Ia membeli permadani Tibet bersulam kekaisaran berusia 600 tahun di lelang Christie seharga USD45 juta(Rp). Tidak diragukan lagi, miliarder Shanghai menyelesaikan pembayaran dengan kartu Centurion yang didambakannya.

Pembayarannya bahkan sangat besar untuk Christie's yang harus menggesek kartunya 31 kali untuk jumlah maksimum. Dan, ya, Liu juga harus menandatangani 31 tanda terima yang berbeda. Transaksi senilai USD45 juta ini membuatnya mendapatkan 18.750.000 mil.

Menggunakan poin, Liu, bersama istri dan putrinya, terbang ke New York, di mana mereka check in ke St Regis yang mewah. Putrinya Betty mengatakan kepada Bloomberg pada perjalanan sebelumnya ke New York, ayahnya telah menggunakan poin hadiah untuk tinggal di St Regis, tetapi mereka tidak memenuhi syarat untuk suite.

Dengan poin 18.750.000 mil, Liu dan keluarganya dapat melakukan perjalanan sebanyak 21 kali dari Singapura ke New York dan kembali ke suite mewah kelas satu Singapore Airlines. Selain makanan gourmet dan kabin individu yang dirancang oleh desainer kapal pesiar Prancis, Anda mendapatkan tempat tidur terpisah dengan layanan merapikan tempat tidur dan kebutuhan tidur.

Menariknya, Liu Yiqian telah menciptakan semacam rutinitas menggunakan kartu American Express Centurion-nya untuk membeli barang antik yang mahal di pelelangan. Kemudian dia membawa pulang sebagian besar poin mil yang hampir tidak ada habisnya yang dia gunakan untuk terbang ke lebih banyak pelelangan. 

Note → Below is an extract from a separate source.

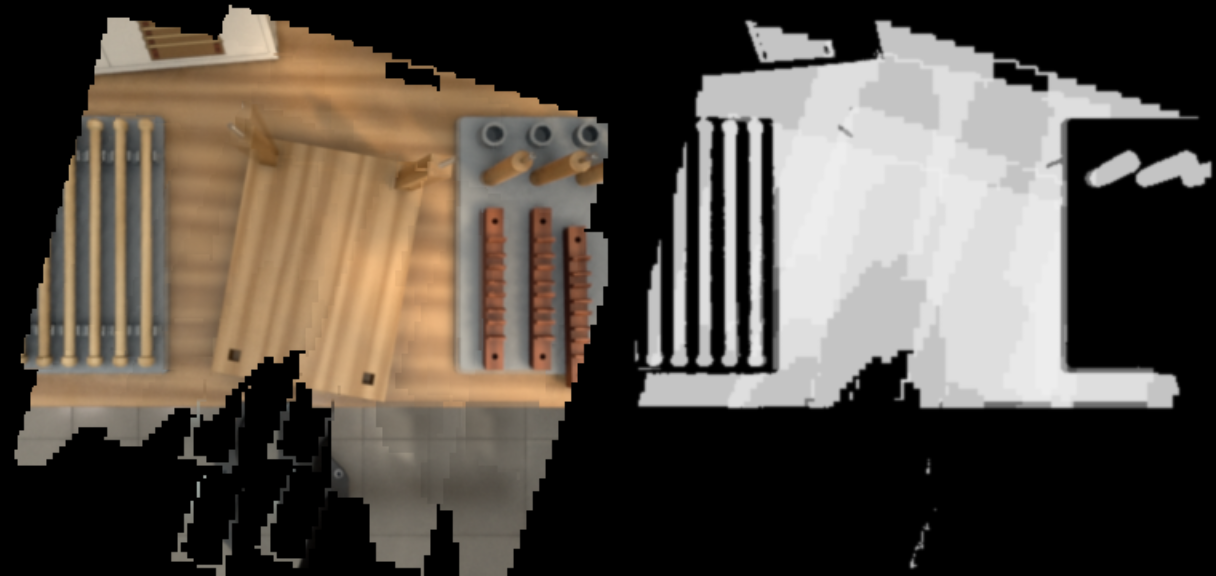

Liu tidak hanya memiliki satu tetapi tiga museum seni di China. Thangka abad ke-15 berukuran 335.3cm x 213.4cm ini akan menjadi tambahan terbaru dari ribuan artefak yang telah dia kurasi dengan cermat selama bertahun-tahun.

Lukisan Amedeo Modigliani senilai USD170 juta, cangkir teh antik Dinasti Ming senilai USD36 juta, dan USD45 juta lainnya untuk thangka kuno abad ke-15 memberi kolektor seni persediaan frequent flyer miles seumur hidup untuk digunakan keluarganya dan banyak lagi.

Liu memiliki Kartu Centurion American Express yang sangat langka, yang juga dikenal sebagai black card Amex. Kartu ini hanya dapat diberikan dengan undangan dan kepada klien pembelanjaan terbesar Amex. Seperti yang telah dibuktikan oleh Liu Yiqian, potongan plastik kecil itu hadir tanpa batas kredit resmi dan poin yang tampaknya tak ada habisnya.

Liu adalah kisah nyata untuk menjadi kaya. Dahulu, ia biasa mengendarai taksi di Shanghai, dan sekarang dia adalah salah satu kolektor seni individu terbesar di China. Pada tahun 2016 ia memiliki kekayaan USD1,33 miliar (20,6 triliun) dan telah berhasil masuk ke daftar orang kaya Forbes China.